Women’s bodies are used as political pawns in communal conflicts.

December 5, 2019
Are Women Collateral Damage in Communal Conflicts?
									    
IMAGE SOURCE: CHANDAN KHANNA / AFP / GETTY IMAGES
Women have become pawns in communal conflicts, wherein violence against them is framed as an issue that is uniquely perpetuated by marginalized sections of society, rather than as a worldwide phenomenon of male violence across borders, religions, castes,

In November, a twenty-seven-year-old woman in Hyderabad was brutally raped and murdered by a gang of four truck drivers.

Yet, instead of confronting the issue of yet another instance of male violence against women in a deeply patriarchal society, several Hindu nationalists framed it as an act of Muslim violence.

Despite the fact that three of the accused perpetrators were Hindu and only one was Muslim, hashtags asking for the Muslim man to be hanged trended on Twitter.
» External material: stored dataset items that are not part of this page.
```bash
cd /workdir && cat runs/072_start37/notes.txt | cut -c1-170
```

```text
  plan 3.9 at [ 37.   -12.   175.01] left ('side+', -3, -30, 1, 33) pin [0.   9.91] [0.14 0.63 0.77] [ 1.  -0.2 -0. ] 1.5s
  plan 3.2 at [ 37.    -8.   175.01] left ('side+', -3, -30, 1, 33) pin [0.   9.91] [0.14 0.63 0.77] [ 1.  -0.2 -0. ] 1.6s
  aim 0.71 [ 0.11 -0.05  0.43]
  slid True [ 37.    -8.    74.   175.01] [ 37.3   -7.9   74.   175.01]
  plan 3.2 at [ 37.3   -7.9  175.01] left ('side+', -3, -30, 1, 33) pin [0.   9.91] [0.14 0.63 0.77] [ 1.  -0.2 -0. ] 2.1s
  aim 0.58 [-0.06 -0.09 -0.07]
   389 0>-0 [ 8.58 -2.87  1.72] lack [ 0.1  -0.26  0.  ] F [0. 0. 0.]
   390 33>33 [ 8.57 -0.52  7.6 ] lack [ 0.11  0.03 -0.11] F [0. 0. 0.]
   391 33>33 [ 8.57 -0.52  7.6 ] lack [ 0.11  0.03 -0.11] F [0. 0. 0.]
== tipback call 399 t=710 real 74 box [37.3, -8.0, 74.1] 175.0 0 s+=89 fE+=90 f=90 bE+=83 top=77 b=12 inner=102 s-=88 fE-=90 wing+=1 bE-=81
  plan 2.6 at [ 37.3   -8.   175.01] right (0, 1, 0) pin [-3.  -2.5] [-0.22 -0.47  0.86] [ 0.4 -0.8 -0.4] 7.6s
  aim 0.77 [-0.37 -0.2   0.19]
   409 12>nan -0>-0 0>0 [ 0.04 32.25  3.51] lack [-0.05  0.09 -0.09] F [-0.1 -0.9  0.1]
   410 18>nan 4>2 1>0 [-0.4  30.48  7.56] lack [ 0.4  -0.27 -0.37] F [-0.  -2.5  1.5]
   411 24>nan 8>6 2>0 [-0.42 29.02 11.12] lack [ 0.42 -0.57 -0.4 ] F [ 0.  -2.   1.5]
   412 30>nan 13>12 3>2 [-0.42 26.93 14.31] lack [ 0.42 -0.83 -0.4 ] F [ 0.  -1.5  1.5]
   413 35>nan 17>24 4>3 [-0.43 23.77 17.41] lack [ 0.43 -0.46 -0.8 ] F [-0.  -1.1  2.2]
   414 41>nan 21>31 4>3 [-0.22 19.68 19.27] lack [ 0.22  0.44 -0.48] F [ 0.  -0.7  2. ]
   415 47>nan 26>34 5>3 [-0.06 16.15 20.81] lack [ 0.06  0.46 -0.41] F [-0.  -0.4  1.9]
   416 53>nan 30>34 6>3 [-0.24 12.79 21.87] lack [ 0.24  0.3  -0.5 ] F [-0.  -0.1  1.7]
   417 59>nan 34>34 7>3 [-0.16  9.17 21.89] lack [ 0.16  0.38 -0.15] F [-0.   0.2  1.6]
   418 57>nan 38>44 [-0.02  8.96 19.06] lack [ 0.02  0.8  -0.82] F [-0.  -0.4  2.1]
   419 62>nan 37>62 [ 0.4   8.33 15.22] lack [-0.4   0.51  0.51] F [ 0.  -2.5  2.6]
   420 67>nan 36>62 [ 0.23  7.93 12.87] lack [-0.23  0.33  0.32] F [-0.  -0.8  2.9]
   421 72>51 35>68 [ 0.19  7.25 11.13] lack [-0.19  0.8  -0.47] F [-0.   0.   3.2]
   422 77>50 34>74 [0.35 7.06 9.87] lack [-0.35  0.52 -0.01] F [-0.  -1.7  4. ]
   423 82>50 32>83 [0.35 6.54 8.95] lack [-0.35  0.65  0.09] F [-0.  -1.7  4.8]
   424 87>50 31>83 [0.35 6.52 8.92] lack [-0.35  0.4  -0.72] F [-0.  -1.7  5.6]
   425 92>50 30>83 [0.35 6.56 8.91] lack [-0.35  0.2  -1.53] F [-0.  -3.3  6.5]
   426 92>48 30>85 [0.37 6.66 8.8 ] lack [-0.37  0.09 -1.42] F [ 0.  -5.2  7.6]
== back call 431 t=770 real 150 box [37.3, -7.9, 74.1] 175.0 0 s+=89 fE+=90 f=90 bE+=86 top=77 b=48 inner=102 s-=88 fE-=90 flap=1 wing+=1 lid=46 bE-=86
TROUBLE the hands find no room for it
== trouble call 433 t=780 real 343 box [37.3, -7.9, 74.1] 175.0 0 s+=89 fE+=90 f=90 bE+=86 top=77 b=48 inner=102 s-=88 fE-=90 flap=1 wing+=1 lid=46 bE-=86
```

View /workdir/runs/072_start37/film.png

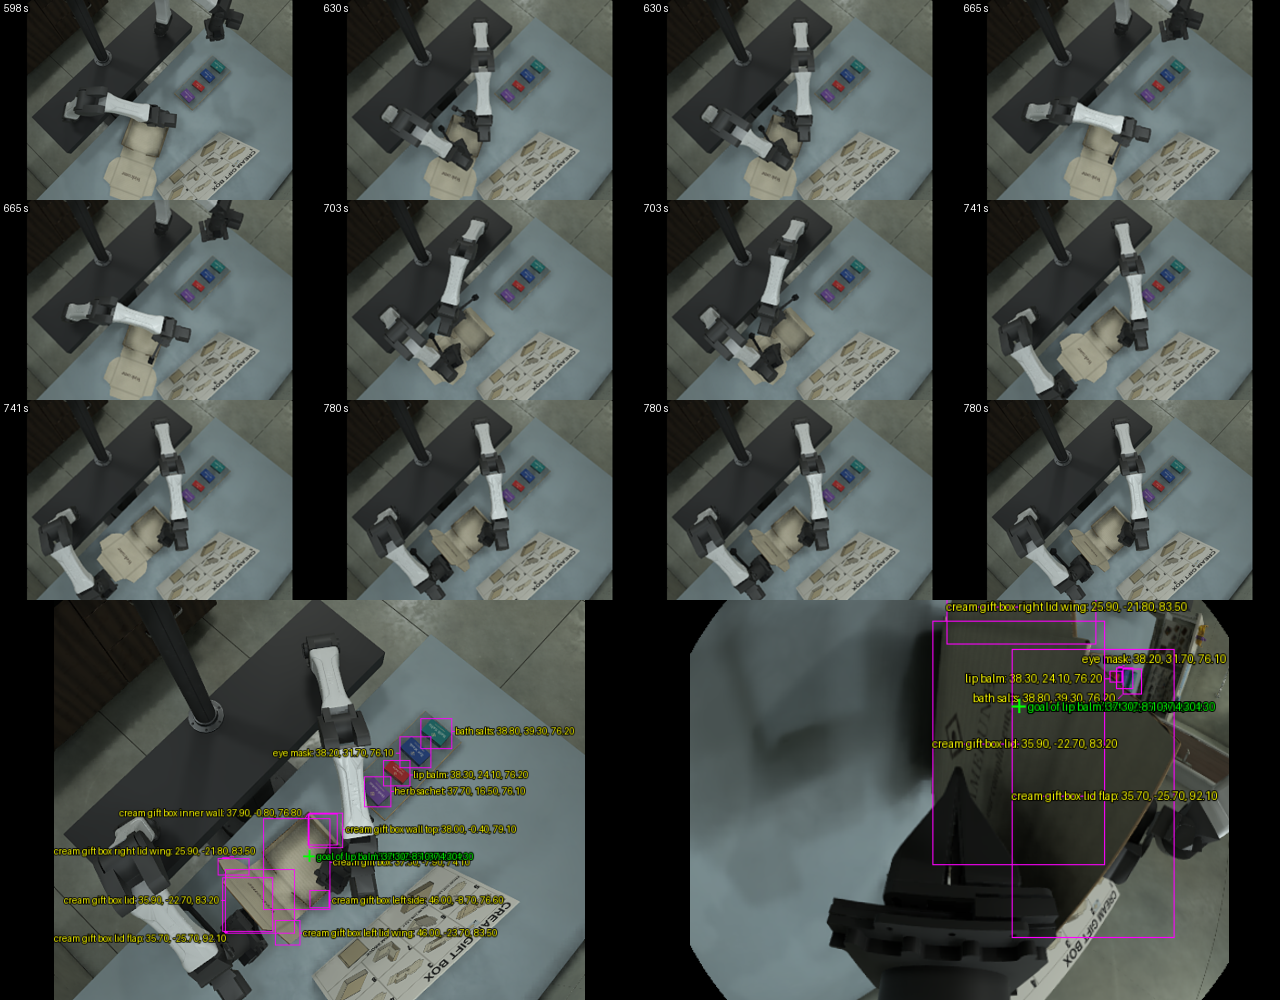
These reactions weren’t just from rogue elements of Indian society either; they were reinforced by media outlets and political leaders.

Suresh Chavhanke—chairman, managing director and the editor-in-chief of Sudarshan News, and anchor of the TV show Bindas Bol—questioned whether the three Hindu suspects had been arrested under pressure to “balance the arrest of the Muslim man”.
BJP MLA Raja Singh from Goshamahal, Telangana posted a video saying he expected that someone with an Islamic name would be named as a suspect. Amit Malviya, the BJP’s social media leader and head of its IT Cell, tweeted only the name of the Muslim man accused when referring to the incident.

Similar Islamophobic elements were observed in the 2018 Mandsaur and 2019 Aligarh cases, in which two girls–seven and eight years old –from Hindu families were raped by Muslim men, with the eight-year-old being murdered. In the aftermath of both events, there was not only deserved and widespread condemnation of their acts, but also an outpouring of Islamophobic sentiments. 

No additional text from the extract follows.